Hundreds of monographs have examined aspects of this story, but Bayly
and Harper's is the only history that matches the scope and nuance of
novels like J. G. Farrell's ''Singapore Grip,'' Paul Scott's ''Raj
Quartet,'' Anthony Burgess's ''Enemy in the Blanket,'' Orwell's
''Burmese Days'' and Amitov Ghosh's ''Glass Palace.'' Their 70-page
prologue is a triumph of scene setting. The great crescent between
Calcutta and Singapore was, Bayly and Harper show, a multinational
and multiethnic stew. Indians, Chinese, Malays and Burmese toiled in
the factories and oil fields of Burma and the rubber plantations and
tin mines of Malaya; Chinese merchant princes ruled the trading
houses of Penang and Malacca; Japanese owned shops in virtually every
small town on the Malay peninsula, controlled Malaya's iron mines and
dominated Singapore's fishing fleet.
At the apex of this world, of course, the British ruled. ''Forgotten
Armies'' artfully evokes their prewar idyll: the string of posh
hotels; the mountaintop golf courses carved out of the jungle; the
torpor of the hill stations (exacerbated by chronic gin-swilling),
where expats speaking an ''outmoded English slang'' saw to it that
''the ova of trout were carted up on ice'' to stock the streams; and,
most memorably, what Lady Diana Cooper characterized as the
''Sino-Monte-Carlo'' atmosphere of Singapore -- a strikingly clean
and modern city of snobbish clubs, air-conditioned cinemas and a glut
of playing fields, populated by Arabs, Armenians, Jews, Parsis and
White Russians, as well as Indians, Malays, Burmese, Chinese,
Japanese and their British overlords.
The ignominious British and Australian rout down the length of the
Malay peninsula (the retreating soldiers sardonically adopted the
theme from the Hope and Crosby movie ''The Road to Singapore'' as
their marching song) and Singapore's subsequent fall have already
been described, memorably, in Farrell's novel and in a host of
military histories, most notably Alan Warren's ''Singapore 1942,''
but Bayly and Harper's account is both vivid and authoritative. One
of their great contributions lies in their stinging appraisal of the
debacle -- all but inevitable given Britain's competing strategic
priorities, but made worse in every conceivable way by the
fecklessness, dithering, incompetence, jealousies and cowardice of
commanders on the spot. A second is their chronicle of the nearly
complete moral collapse of British colonial society and civil
administration throughout the great crescent. That collapse, they
convincingly show, began just eight days after the Japanese invasion,
with the shameful European evacuation of Penang, in which Britons
abandoned the Asians they ruled to an utterly vicious conqueror.

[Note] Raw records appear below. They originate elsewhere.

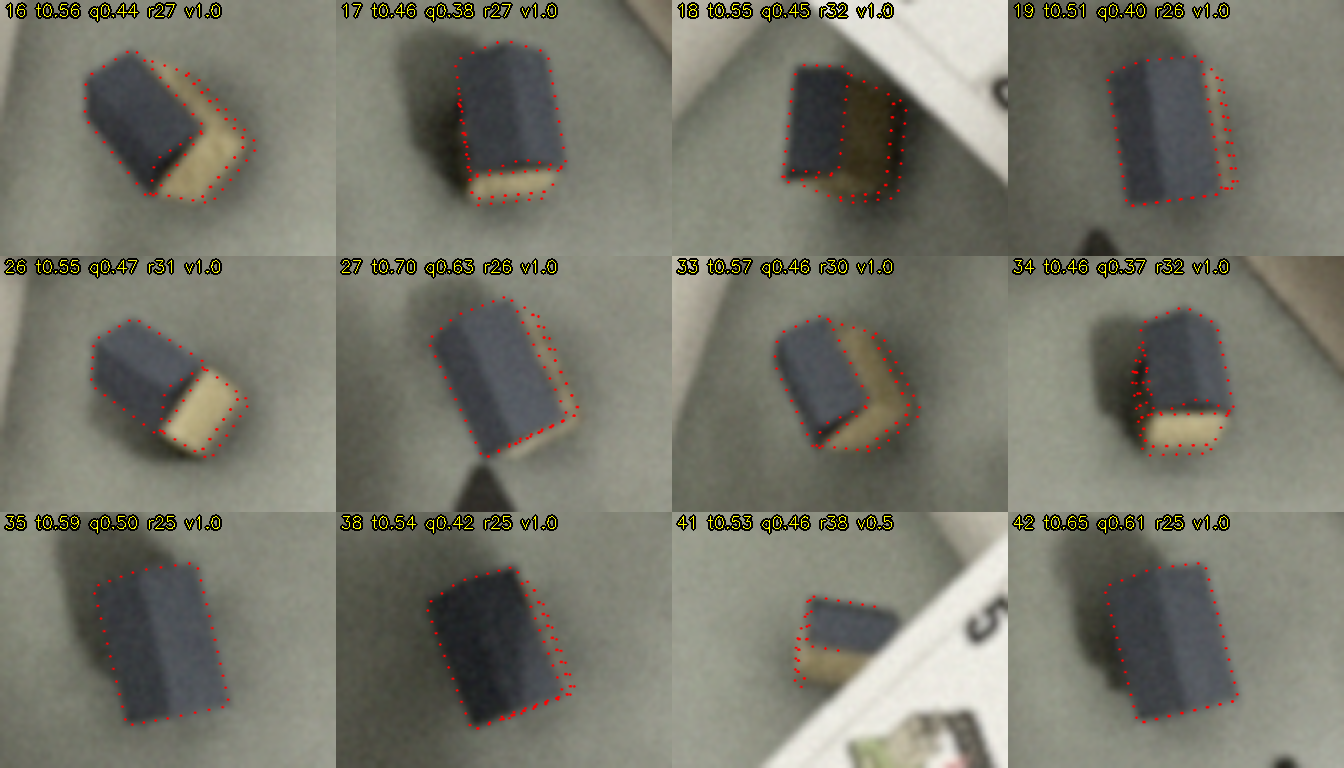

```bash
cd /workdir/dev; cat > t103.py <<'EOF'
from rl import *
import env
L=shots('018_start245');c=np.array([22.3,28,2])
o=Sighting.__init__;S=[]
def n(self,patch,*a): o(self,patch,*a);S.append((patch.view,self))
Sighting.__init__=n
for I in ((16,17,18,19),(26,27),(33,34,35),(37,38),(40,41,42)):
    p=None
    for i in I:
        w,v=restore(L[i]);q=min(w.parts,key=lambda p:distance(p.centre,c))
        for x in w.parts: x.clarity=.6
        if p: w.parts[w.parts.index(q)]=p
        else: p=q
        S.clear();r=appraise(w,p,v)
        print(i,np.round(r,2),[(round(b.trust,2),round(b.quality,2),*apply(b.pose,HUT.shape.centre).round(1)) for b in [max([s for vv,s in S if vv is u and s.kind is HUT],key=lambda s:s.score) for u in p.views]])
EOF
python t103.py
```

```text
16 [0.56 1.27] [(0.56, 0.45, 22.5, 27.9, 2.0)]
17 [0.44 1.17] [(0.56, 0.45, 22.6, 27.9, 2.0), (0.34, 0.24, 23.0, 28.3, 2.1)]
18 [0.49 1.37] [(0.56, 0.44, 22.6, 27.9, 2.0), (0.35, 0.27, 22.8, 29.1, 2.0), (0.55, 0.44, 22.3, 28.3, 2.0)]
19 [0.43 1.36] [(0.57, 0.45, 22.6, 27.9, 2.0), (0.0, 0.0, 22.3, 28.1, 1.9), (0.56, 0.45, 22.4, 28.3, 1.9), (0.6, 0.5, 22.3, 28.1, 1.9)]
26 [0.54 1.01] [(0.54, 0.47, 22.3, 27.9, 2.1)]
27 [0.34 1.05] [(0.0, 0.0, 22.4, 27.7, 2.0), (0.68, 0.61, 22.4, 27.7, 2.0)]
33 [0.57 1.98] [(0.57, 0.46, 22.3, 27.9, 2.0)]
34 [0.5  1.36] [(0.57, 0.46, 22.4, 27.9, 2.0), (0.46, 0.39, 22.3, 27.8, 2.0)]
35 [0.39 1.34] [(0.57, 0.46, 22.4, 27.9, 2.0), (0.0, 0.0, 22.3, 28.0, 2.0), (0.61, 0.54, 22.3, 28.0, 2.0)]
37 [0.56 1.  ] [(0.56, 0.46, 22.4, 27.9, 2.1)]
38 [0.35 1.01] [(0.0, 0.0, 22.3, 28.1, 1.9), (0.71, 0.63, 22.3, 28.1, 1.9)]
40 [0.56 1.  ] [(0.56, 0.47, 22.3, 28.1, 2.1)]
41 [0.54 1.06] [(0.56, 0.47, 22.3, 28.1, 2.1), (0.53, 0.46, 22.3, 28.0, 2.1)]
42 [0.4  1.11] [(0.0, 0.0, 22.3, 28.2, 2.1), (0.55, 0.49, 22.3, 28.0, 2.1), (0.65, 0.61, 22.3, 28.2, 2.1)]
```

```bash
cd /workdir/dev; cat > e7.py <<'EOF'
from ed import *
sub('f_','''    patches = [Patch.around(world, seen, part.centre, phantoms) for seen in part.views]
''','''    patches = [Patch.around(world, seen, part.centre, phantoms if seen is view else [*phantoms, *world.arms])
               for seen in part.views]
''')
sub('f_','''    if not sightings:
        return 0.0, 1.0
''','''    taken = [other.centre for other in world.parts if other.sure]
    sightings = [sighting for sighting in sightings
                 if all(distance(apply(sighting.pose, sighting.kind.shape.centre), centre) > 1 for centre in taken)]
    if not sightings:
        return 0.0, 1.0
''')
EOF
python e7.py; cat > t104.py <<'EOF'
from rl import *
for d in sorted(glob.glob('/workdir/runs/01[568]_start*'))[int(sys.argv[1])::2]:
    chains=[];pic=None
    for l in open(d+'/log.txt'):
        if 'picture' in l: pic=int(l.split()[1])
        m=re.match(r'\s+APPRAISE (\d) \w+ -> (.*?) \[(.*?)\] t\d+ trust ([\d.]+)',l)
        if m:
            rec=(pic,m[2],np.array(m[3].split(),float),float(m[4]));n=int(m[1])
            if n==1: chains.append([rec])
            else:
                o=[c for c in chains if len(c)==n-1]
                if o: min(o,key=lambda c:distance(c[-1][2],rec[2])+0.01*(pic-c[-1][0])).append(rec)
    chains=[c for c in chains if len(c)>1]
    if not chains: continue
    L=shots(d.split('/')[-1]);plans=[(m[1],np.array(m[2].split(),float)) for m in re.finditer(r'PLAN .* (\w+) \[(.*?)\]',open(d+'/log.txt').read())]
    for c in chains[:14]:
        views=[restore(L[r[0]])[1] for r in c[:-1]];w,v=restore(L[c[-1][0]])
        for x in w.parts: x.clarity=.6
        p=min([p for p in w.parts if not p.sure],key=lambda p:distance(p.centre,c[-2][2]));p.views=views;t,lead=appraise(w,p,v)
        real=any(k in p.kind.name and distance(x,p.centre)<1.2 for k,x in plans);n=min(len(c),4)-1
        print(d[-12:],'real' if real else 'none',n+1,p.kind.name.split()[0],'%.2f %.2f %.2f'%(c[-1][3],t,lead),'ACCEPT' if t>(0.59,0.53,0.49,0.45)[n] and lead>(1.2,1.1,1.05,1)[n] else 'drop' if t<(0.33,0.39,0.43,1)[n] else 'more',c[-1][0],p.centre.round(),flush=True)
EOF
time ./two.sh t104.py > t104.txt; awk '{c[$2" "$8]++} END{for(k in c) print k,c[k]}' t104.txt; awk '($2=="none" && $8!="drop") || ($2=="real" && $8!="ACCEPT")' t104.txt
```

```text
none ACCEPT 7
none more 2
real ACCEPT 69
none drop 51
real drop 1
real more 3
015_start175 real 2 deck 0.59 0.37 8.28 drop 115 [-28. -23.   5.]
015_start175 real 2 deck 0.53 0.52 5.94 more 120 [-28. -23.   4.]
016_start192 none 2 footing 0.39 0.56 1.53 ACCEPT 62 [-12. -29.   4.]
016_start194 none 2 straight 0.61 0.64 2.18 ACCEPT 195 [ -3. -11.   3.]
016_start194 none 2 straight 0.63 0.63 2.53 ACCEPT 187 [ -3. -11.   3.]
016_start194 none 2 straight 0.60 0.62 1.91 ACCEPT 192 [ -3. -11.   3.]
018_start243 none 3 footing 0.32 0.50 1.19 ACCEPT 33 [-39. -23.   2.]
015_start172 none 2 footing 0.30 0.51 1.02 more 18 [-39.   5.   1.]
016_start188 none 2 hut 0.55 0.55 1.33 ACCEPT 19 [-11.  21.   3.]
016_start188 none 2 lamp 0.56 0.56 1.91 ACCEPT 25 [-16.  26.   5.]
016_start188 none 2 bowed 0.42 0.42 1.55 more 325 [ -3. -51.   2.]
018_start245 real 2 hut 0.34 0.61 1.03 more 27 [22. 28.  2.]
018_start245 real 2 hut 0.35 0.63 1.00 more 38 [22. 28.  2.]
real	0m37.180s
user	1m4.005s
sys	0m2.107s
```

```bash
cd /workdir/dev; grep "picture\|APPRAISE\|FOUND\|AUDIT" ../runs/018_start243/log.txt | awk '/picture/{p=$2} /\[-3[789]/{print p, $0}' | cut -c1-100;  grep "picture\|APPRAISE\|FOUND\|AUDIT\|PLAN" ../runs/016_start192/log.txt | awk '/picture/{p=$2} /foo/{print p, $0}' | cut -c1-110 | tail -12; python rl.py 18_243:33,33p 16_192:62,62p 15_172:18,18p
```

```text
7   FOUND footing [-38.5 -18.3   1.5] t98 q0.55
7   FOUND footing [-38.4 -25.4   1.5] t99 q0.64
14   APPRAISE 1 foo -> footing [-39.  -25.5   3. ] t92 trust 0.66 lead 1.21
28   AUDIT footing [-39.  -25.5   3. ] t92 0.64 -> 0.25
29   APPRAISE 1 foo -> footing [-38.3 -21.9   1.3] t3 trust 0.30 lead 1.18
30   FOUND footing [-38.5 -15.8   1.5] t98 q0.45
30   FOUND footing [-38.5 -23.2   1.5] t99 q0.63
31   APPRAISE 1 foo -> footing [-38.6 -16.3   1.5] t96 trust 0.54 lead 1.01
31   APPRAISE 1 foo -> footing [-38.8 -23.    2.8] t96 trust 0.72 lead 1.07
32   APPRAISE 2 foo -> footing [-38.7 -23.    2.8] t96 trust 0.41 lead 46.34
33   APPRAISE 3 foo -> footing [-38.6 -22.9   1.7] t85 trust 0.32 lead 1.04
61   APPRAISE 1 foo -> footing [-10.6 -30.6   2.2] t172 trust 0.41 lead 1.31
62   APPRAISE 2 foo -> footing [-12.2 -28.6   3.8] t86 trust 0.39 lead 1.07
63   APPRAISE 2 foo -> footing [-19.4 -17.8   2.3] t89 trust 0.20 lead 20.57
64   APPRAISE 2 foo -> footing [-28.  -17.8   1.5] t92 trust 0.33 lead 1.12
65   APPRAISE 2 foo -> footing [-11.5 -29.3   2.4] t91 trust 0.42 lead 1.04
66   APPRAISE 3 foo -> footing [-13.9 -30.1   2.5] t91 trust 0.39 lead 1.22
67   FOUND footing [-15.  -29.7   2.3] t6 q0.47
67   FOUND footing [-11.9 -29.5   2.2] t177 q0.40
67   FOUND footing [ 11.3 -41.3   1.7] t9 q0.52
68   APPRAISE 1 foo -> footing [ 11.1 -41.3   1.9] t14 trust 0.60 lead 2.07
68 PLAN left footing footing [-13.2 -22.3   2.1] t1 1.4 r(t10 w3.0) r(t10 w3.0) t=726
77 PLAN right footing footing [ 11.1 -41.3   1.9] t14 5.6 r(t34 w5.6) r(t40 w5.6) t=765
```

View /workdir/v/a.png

British imperialism certainly had its high-minded and responsible
aspects, but at the time and place ''Forgotten Armies'' recounts it
revealed itself to be selfish, unlovely and, in the parlance of the
time, unmanly.
This British failure of nerve enormously strengthened the region's
national independence movements during and after the war. The
Japanese, of course, tried to exploit anti-imperialist sentiment in
the name of pan-Asian solidarity, but Bayly and Harper, though
plainly unsympathetic to Britain's imperialism, make clear that
Japan's was incomparably worse. The Japanese systematically executed
70,000 ethnic Chinese in Singapore and southern Malaya. They sexually
enslaved well over 50,000 of the great crescent's women, and raped
tens of thousands more; 14,000 Allied prisoners of war died as slave
laborers on the Thailand-Burma railway (an ordeal made famous in
''The Bridge on the River Kwai''), along with possibly 20 times as
many Indians, Burmese, Chinese and Malays, who were starved and
worked to death. (Bayly and Harper should be praised for making plain
a grim fact of war that nearly always goes unsaid: ''The scale of
animal fatality was colossal.'') The British of course temporarily
took back their Southeast Asian empire, but only with the help of
their erstwhile subjects (Asians and Africans made up 70 percent of
the soldiers in William Slim's victorious 14th Army). In the terrible
choices war gave the inhabitants of the great crescent, the craven
hypocrisy of the British was infinitely preferable to the medieval
sadism of the Japanese.
Benjamin Schwarz is the literary editor and national editor of The
Atlantic Monthly.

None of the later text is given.